5. A tone signal generating apparatus according to claim 3, wherein said delay time corresponds to a plurality of periods of said first and second waveforms.

6. A tone signal generating apparatus according to claim 3, wherein said waveform data generating means comprises memory means (14) storing the data representative of said first and second waveforms and address generator means (13) responsive to said depressed key for outputting address data to said memory means (14) so that said data are read from said memory at a rate determined by a pitch corresponding to said depressed key.
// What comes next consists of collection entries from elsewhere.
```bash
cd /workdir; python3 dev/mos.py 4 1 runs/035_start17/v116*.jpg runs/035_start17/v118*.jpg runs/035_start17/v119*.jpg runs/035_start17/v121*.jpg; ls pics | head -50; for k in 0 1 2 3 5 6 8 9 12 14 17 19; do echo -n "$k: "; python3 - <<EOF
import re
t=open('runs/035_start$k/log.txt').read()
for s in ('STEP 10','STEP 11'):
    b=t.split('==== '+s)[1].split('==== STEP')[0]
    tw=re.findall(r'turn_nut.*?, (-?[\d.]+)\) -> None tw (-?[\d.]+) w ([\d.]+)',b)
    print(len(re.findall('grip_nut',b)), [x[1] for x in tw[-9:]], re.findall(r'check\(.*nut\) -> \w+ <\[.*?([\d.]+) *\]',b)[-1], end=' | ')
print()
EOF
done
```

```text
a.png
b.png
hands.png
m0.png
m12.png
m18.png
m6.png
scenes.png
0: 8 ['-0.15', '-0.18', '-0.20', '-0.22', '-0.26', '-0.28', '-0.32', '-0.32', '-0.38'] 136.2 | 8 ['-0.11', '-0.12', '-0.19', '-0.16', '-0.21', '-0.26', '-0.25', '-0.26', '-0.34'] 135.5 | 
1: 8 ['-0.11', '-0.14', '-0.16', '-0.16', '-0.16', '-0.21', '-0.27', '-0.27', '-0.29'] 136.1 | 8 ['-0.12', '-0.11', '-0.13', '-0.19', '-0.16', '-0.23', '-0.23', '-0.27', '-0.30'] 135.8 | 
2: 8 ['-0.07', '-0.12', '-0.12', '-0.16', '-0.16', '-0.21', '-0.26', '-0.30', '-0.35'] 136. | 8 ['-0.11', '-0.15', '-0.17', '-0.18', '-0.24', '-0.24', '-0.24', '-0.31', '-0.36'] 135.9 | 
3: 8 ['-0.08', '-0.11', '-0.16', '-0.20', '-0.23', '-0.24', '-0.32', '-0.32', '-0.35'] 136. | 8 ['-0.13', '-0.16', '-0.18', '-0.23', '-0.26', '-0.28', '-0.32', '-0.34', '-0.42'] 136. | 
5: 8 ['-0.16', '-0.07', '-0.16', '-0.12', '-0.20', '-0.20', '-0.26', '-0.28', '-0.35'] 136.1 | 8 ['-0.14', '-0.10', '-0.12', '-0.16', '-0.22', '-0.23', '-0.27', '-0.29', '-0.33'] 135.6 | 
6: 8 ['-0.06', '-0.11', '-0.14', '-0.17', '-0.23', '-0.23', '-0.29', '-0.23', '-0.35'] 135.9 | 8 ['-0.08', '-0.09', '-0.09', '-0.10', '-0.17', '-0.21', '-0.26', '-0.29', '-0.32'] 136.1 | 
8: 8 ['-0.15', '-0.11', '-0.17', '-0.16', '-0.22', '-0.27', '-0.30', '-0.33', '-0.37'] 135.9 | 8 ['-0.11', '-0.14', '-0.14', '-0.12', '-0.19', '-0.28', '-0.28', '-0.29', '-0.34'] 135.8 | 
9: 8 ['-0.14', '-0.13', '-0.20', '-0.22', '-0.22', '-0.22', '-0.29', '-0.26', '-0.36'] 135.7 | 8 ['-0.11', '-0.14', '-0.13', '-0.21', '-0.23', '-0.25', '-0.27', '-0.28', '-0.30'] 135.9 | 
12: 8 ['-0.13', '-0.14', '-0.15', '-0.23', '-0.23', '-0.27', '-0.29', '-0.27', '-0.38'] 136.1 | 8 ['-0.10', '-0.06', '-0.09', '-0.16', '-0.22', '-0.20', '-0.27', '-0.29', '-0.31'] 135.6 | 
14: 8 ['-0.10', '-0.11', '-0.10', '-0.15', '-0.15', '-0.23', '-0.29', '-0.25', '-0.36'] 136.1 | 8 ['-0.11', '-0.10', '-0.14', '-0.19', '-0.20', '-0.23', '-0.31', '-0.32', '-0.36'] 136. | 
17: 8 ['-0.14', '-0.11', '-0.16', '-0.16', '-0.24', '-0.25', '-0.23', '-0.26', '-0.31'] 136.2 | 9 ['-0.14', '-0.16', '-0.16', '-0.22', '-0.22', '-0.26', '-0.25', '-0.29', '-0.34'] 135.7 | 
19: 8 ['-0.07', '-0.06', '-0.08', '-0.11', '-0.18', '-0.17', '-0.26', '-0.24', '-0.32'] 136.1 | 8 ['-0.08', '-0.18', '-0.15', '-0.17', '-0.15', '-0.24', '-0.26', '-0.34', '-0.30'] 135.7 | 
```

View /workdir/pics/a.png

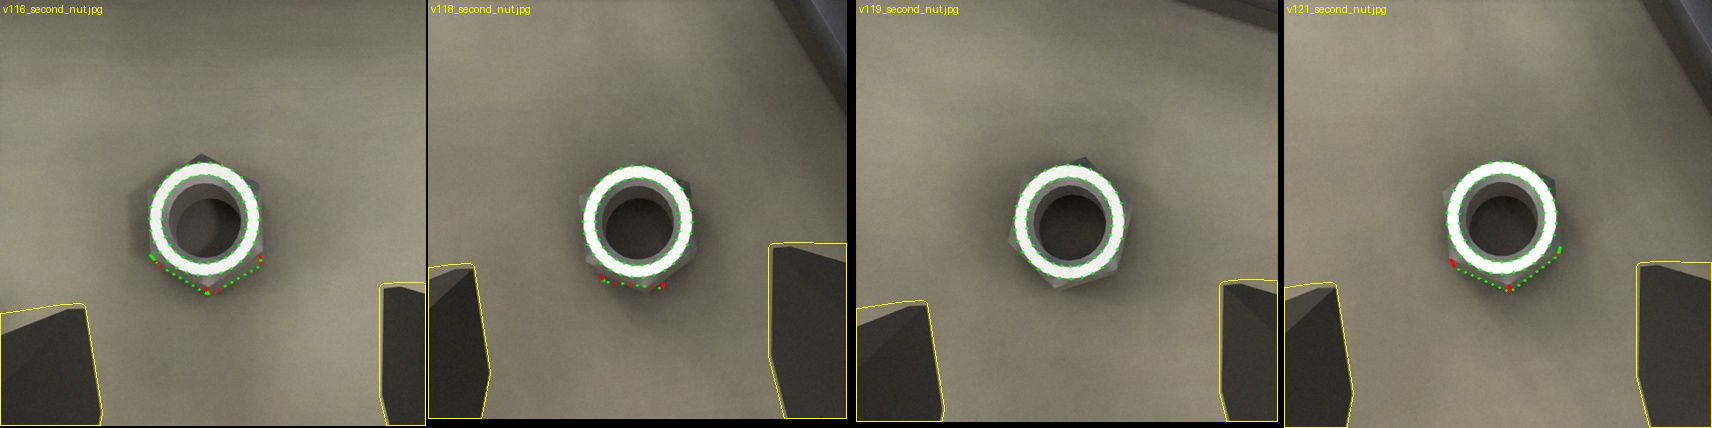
7. A tone signal generating apparatus according to claim 6 further comprising second memory means (15) storing predetermined coefficients (90, 91...), said address generator means (13) further outputting second address data to said second memory means so that said coefficients are read therefrom in synchronism with the readout of said data representative of said waveforms from said memory means (14), said read coefficients being supplied to said feedbacks means (31) as said filter coefficient.

8. A tone signal generating apparatus according to claim 7 further comprising control signal generating means (21) for outputting a switch control signal which repeatedly becomes active in accordance with the readout of said data representative of said waveforms from said first named memory means (14), said low-pass filter means (28) further comprising switch circuit means (30) responsive to said switch control signal for preventing said data read from said memory means (14) from being supplied to said fedback delay circuit means (33) and for feeding said delayed data directly back to said delay circuit means.